EXCLUSIVE: 'Selena' turns 20! Her family reflects on the movie and her legacy: 'In my mind, she's still alive'
"Anything for Selenas!"
It's been 20 years since Jennifer Lopez rose to fame playing the role of Tejano superstar Selena Quintanilla in the singer's posthumous biopic, Selena. To honor the occasion, ET visited Selena's hometown, Corpus Christi, Texas, to commemorate the film's anniversary and speak with her father, Abraham, and sister, Suzette. ET was exclusively with the Quintanillas at the family's Selena Museum as they reflected on the iconic movie and paid tribute to the beloved entertainer, daughter and sister they lost too soon.
"I wanted the world to know about my kids, and my daughter," Abraham, 78, explained of his decision to make a movie about Selena's life not long after her 1995 death. Abraham served as the film's executive producer and had creative control over every aspect, from the script to casting.
Suzette, 49, added that it was crucial the family had a strong say in production, insisting Selena be portrayed "in the right light, in the right way," noting it was particularly important that "everything was based on our life, the true way."
See photos of Selena Quantanilla and her mourners:
After a nationwide search, a then-27-year-old Lopez landed the coveted role. Soon after, she moved in with Suzette to prepare. The family remembers being awestruck the first time they saw the actress in full hair and makeup. "I said, 'Wow!' Abraham exclaimed.
"She gave me chills... I literally, for a split second, I thought it was my sister," Suzette recalled.
Abraham and Suzette also deciphered Selena fact from fiction, clarifying the accuracy of some of the film's most memorable moments.
Unfortunately, Selena's mother, Marcella, never taught her how to dance "the washing machine." That never happened. However, Abraham was truly shocked the first time he saw his daughter perform in a bustier.
Two gentlemen actually did try to pull the band's tour bus out of a ditch with their convertible – and yes, they ultimately coined the phrase, "Anything for Selenas!"
And yes, Selena and her husband, Chris Perez, were first outed as a couple after Abraham caught them flirting on the bus. Abraham explained why he was initially enraged about the pair's relationship, saying, "You have to understand my point of view, how I see things. I didn't know Chris that well. What if he was a macho type, a machista, because there have been incidents, like they get married and say, 'Well, you're not going to sing no more.' And all the work, all the sacrifices that we've done, will go down the tube."
But it was the couple's elopement that Abraham had difficulty integrating into the movie. He initially requested the scene be removed from the script after he read it because, "Selena has a lot of young girls as fans and I don't want them to think that that's the right thing to do."
Looking back, the father-of-three says he wishes he had handled Selena's relationship with Chris differently. "I feel bad that I was over-strict, too strict, that I put her in that situation where [she felt she had to elope]."

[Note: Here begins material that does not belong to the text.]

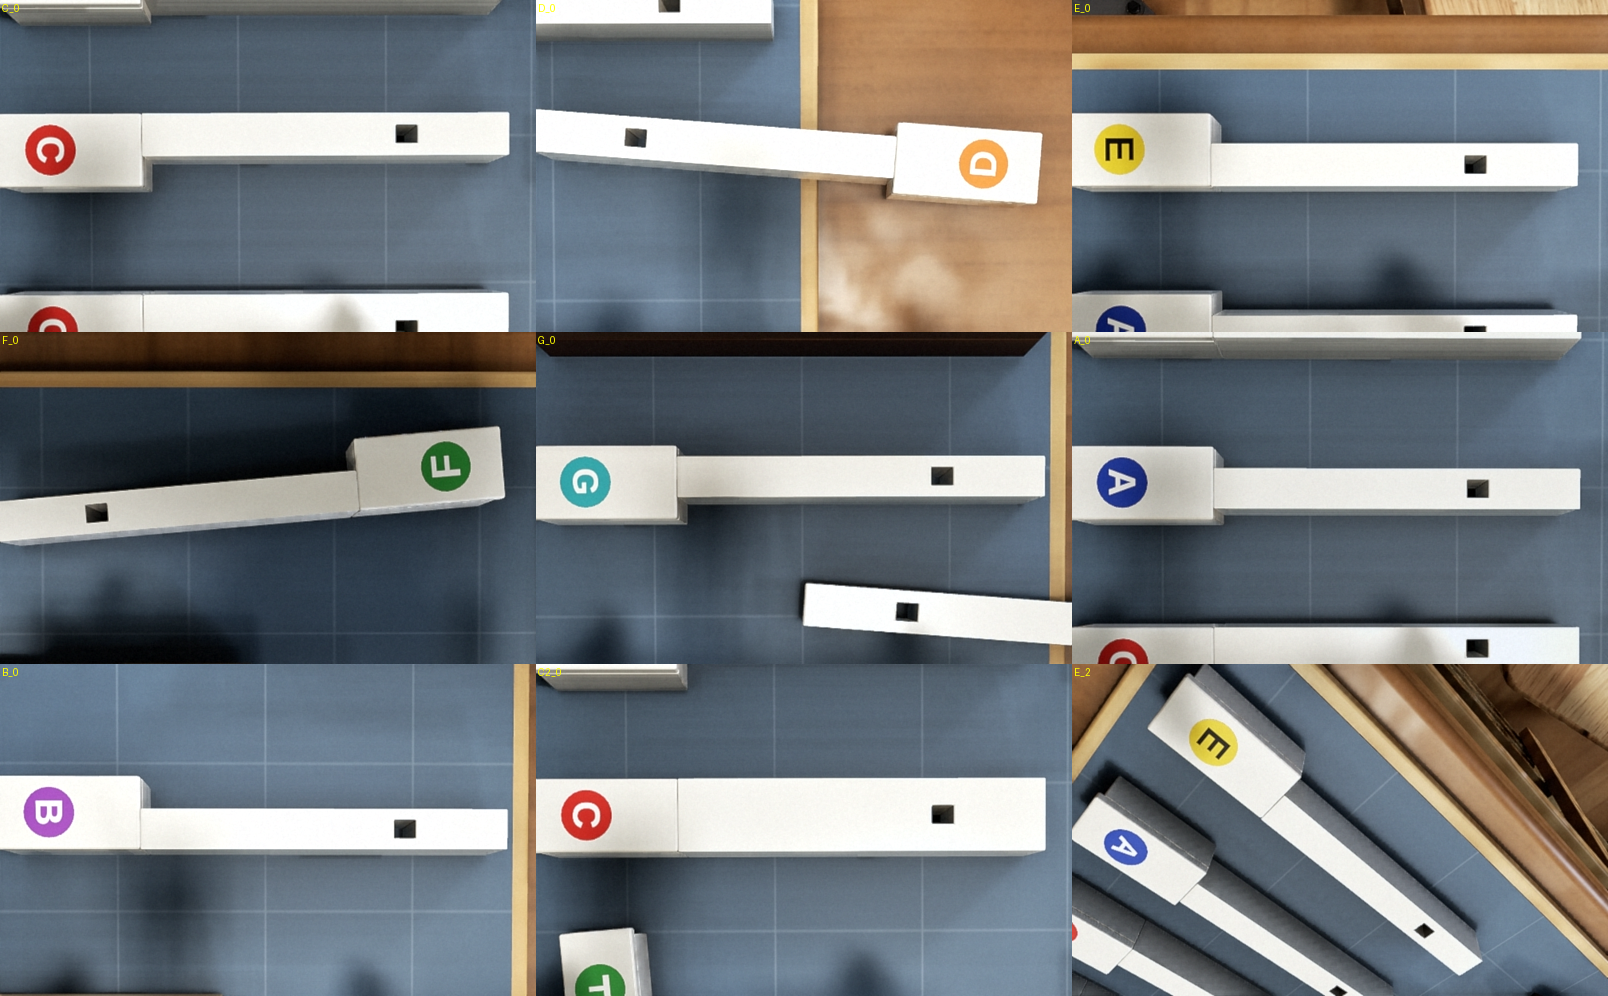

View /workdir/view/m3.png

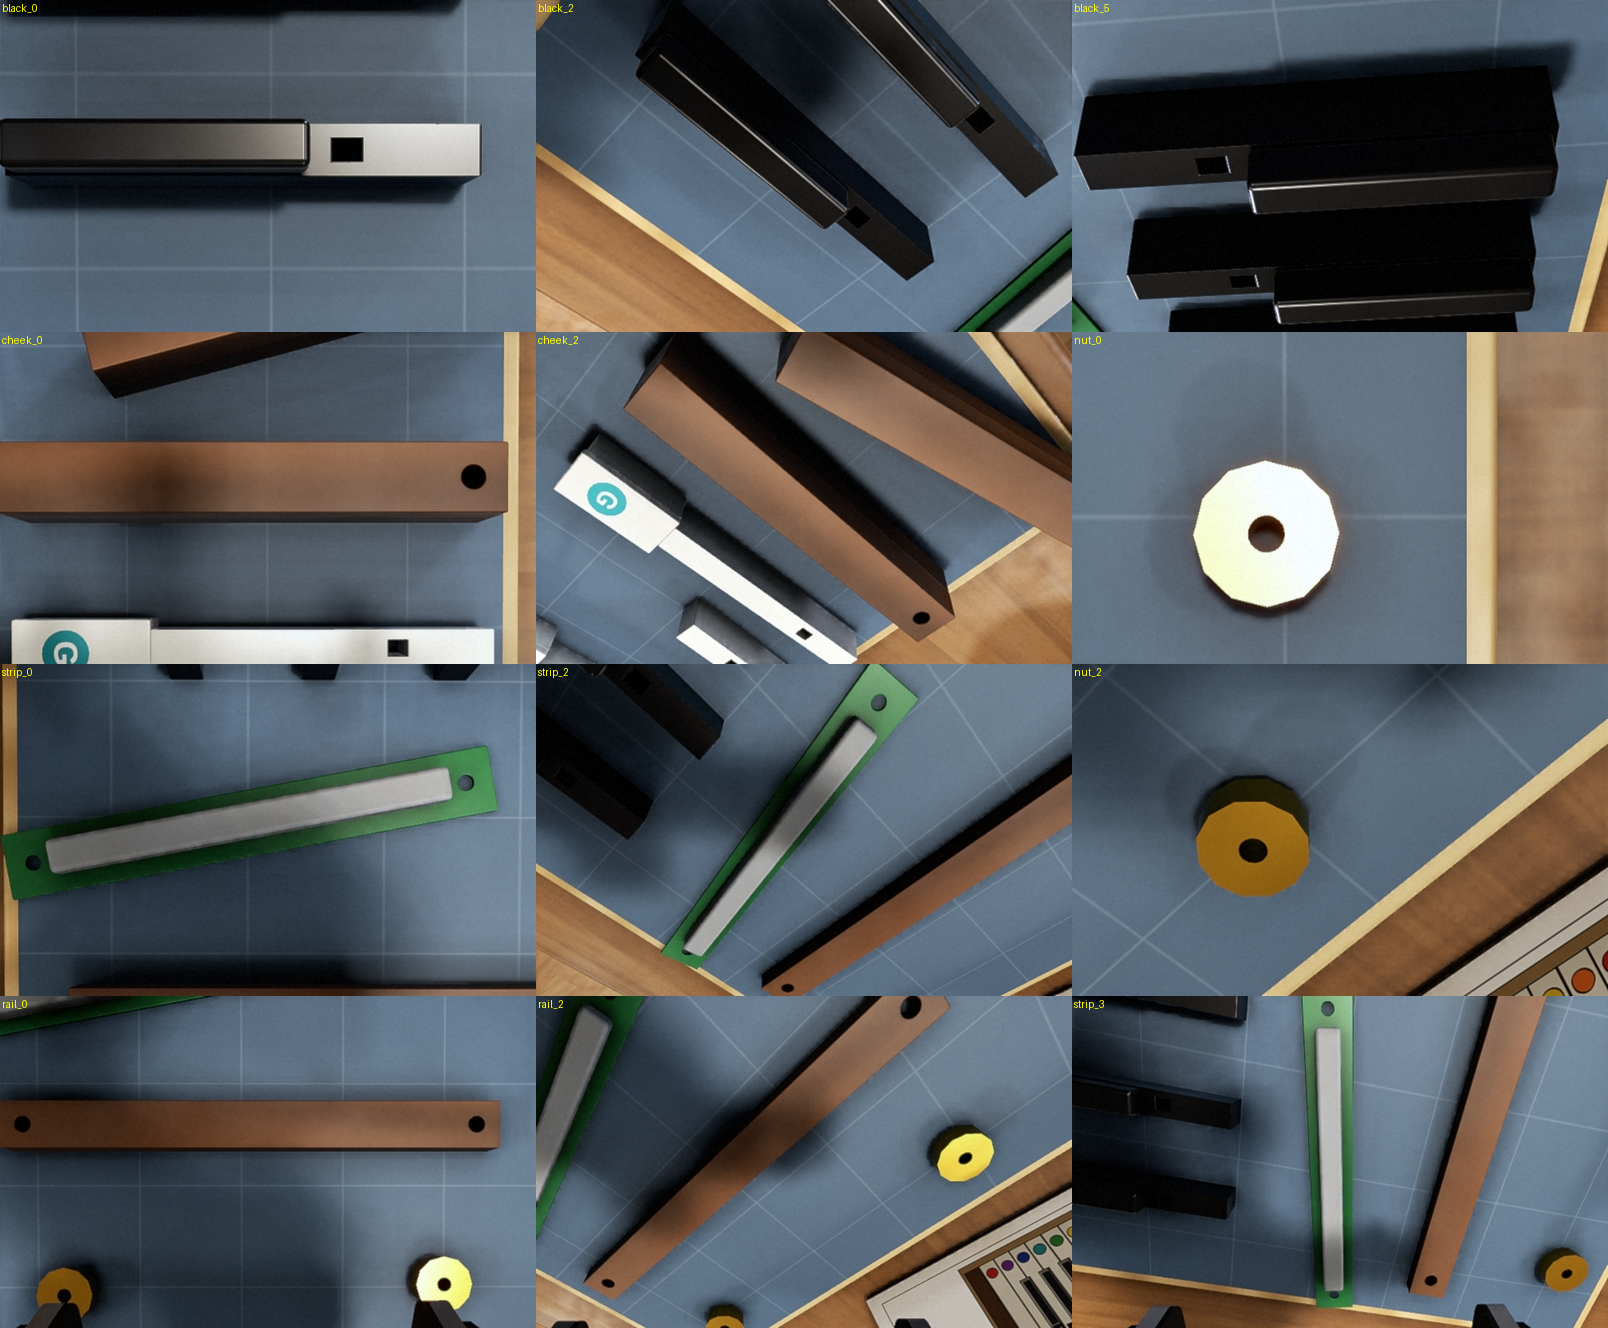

One might assume it was a difficult decision to include Selena's death in the film, but her family said they never gave it a second thought. "It was a true happening. She was killed. We didn't go into details, but we did show what happened to her," Abraham said. Echoing her father's sentiments, Suzette added, "I think it was done tastefully. It's definitely a hard thing to watch."
To this day, Abraham has only seen the ending of Selena once, during a screening with executives from Warner Bros. before the film's release.
For the Quintanillas, the most difficult challenge is undoubtedly coping with the loss of their beloved Selena.
"We're programmed emotionally and spiritually to accept that the older folks go first, but when your child goes first, it's a different kind of pain," Abraham lamented. "In my mind, she's still alive, because you get involved with all her things and doing things for her every day that sometimes I forget that she's not here with us anymore. So in a sort of way, it's hard to explain, in my mind, she's alive."
Suzette said she is still plagued by anger when she thinks about how her sister's life was taken when she was just 23 years old. "Clearly, yeah there's anger... We do not speak of the person that took her life. We do not give focus to that person at all. It's all about Selena in our heart... one day she'll be resurrected and we'll see her again."
Ultimately, the Quintanillas want Selena to be remembered as a "giving person" with a "sweet personality" who was "always happy." 22 years after her passing, it's safe to say, their mission has been accomplished.